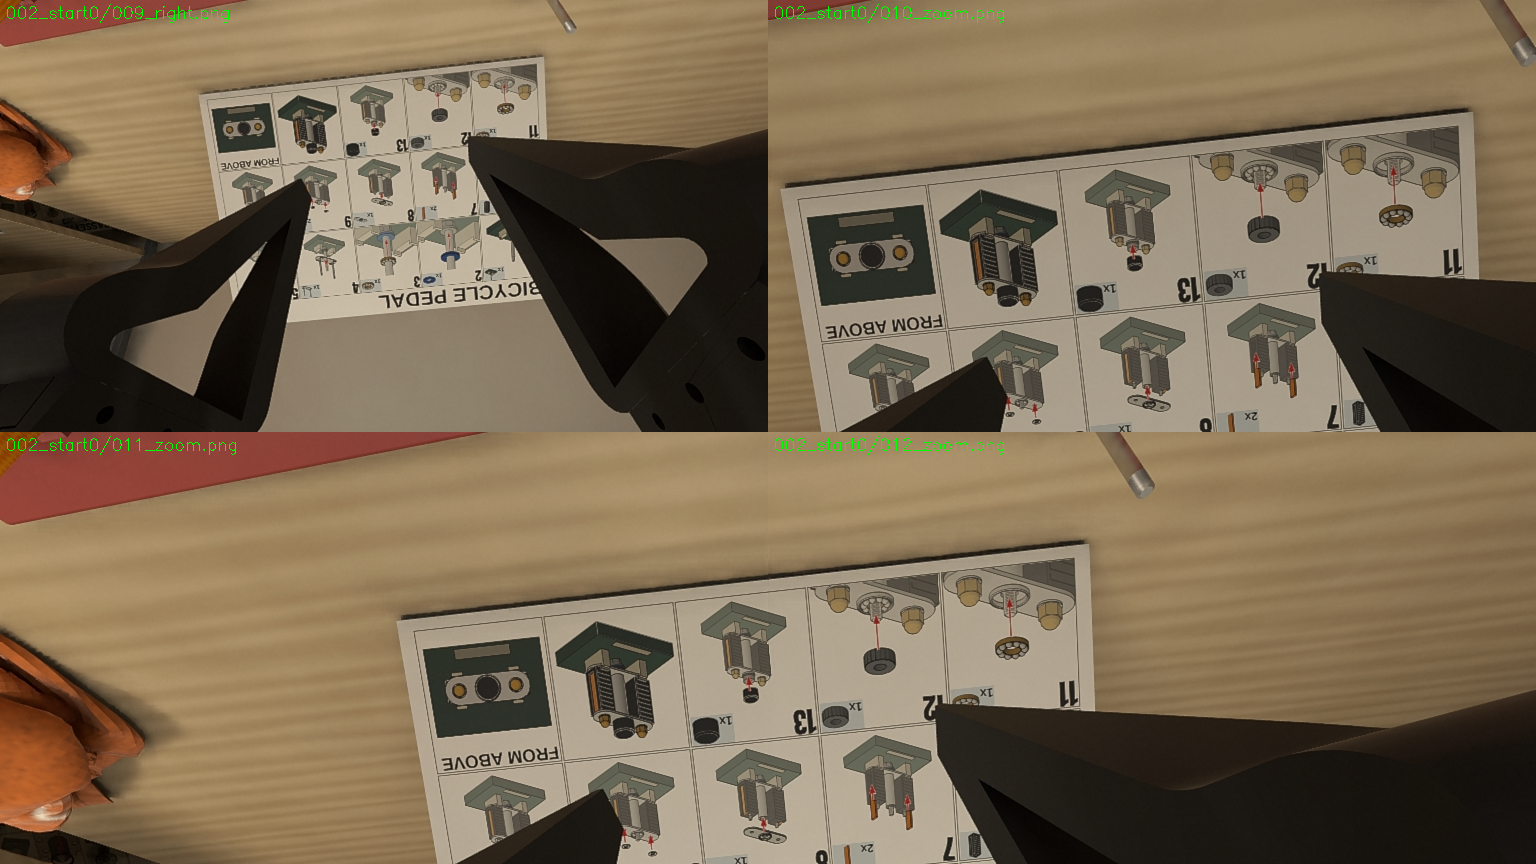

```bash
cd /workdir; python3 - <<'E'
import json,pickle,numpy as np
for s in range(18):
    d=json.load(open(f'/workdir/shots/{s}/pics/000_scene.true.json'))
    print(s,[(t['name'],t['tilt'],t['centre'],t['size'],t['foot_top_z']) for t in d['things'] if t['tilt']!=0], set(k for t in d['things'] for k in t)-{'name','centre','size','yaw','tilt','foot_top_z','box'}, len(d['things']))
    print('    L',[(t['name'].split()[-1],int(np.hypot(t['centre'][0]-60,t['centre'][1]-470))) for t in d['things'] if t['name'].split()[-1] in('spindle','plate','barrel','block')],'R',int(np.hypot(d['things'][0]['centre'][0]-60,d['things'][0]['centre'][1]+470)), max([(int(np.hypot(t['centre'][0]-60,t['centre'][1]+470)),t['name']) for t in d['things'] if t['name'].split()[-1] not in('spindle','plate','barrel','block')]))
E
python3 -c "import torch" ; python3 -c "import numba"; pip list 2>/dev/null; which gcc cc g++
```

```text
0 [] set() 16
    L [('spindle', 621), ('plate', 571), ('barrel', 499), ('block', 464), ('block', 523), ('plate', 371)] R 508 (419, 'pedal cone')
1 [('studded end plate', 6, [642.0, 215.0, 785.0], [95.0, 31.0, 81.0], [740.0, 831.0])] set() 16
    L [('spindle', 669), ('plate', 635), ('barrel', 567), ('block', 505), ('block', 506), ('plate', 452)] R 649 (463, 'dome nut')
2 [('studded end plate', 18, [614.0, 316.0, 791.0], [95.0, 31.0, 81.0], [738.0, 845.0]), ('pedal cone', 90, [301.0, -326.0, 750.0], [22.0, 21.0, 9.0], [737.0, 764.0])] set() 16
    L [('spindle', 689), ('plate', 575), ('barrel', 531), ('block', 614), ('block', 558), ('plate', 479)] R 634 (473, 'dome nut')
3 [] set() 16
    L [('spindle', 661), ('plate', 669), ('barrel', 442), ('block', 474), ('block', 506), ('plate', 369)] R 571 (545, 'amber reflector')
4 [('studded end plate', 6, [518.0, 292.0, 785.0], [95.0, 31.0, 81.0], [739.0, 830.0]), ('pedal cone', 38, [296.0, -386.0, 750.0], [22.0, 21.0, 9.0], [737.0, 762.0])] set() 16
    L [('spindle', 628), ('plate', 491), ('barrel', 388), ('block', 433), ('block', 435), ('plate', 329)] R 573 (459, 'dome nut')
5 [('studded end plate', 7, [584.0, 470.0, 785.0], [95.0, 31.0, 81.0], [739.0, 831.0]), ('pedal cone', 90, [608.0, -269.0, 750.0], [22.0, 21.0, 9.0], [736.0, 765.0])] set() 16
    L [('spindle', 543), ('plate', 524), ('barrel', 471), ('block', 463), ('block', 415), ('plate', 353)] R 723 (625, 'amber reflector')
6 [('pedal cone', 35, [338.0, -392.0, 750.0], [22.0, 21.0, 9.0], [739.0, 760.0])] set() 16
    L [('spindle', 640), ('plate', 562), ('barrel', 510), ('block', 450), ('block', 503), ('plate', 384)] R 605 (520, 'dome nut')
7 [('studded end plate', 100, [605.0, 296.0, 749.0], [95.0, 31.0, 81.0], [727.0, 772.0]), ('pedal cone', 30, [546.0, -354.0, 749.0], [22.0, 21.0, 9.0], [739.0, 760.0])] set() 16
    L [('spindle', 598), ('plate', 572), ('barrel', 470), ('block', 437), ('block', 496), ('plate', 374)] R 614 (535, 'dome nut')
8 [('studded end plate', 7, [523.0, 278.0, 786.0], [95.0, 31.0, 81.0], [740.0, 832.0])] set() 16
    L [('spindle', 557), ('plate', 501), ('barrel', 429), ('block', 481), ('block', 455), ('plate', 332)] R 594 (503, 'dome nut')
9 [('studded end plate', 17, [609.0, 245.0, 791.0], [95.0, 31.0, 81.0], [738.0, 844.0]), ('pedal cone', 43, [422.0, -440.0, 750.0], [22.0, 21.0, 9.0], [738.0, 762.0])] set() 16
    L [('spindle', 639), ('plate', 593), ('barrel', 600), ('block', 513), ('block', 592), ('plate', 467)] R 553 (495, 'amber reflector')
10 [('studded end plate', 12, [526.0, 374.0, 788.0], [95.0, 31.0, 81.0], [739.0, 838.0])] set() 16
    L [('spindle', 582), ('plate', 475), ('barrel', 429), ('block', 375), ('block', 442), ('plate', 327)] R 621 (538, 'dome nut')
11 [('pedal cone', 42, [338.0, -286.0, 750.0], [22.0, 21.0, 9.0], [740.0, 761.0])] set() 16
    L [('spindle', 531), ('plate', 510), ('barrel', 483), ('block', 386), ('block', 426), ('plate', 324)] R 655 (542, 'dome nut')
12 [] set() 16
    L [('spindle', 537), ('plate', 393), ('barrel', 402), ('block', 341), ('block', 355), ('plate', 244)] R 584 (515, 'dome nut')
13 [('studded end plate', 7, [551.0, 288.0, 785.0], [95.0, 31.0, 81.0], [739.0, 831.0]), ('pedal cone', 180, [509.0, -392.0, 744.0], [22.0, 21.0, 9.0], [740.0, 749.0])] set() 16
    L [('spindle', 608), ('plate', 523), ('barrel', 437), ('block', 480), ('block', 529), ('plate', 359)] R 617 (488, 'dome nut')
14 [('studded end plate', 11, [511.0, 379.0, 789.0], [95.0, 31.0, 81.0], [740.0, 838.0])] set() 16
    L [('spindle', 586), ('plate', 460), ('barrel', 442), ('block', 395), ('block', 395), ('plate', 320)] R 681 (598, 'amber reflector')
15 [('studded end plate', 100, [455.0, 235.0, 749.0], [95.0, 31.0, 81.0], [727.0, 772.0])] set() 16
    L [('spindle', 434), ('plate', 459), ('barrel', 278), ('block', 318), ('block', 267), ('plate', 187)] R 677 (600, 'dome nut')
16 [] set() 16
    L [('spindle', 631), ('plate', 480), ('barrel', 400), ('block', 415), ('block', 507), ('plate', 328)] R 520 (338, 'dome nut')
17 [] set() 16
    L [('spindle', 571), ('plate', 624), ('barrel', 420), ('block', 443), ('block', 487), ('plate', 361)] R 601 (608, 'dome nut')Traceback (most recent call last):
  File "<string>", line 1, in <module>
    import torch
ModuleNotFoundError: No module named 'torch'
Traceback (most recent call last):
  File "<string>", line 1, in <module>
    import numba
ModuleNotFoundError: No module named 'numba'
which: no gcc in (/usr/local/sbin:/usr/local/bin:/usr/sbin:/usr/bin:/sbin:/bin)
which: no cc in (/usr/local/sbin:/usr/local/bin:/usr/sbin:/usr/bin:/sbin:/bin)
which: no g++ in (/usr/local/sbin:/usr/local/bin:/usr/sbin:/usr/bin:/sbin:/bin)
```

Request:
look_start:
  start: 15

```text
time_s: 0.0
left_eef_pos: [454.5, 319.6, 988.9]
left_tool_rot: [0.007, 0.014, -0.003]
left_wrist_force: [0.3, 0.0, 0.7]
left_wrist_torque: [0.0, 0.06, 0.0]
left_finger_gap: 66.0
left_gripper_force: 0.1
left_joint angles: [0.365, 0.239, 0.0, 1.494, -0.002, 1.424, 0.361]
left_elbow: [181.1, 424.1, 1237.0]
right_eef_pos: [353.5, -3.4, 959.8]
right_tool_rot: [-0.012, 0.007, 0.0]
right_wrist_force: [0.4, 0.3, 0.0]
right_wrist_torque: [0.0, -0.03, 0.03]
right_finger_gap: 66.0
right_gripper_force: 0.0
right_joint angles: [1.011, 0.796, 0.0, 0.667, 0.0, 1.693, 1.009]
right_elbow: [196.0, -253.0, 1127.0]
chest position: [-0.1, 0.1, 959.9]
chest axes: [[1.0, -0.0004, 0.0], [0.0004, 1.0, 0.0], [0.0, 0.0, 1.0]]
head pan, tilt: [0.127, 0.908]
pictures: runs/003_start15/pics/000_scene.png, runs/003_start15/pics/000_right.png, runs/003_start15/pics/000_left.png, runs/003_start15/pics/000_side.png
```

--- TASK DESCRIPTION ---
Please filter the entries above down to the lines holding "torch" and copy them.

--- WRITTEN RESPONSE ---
python3 -c "import torch" ; python3 -c "import numba"; pip list 2>/dev/null; which gcc cc g++
    import torch
ModuleNotFoundError: No module named 'torch'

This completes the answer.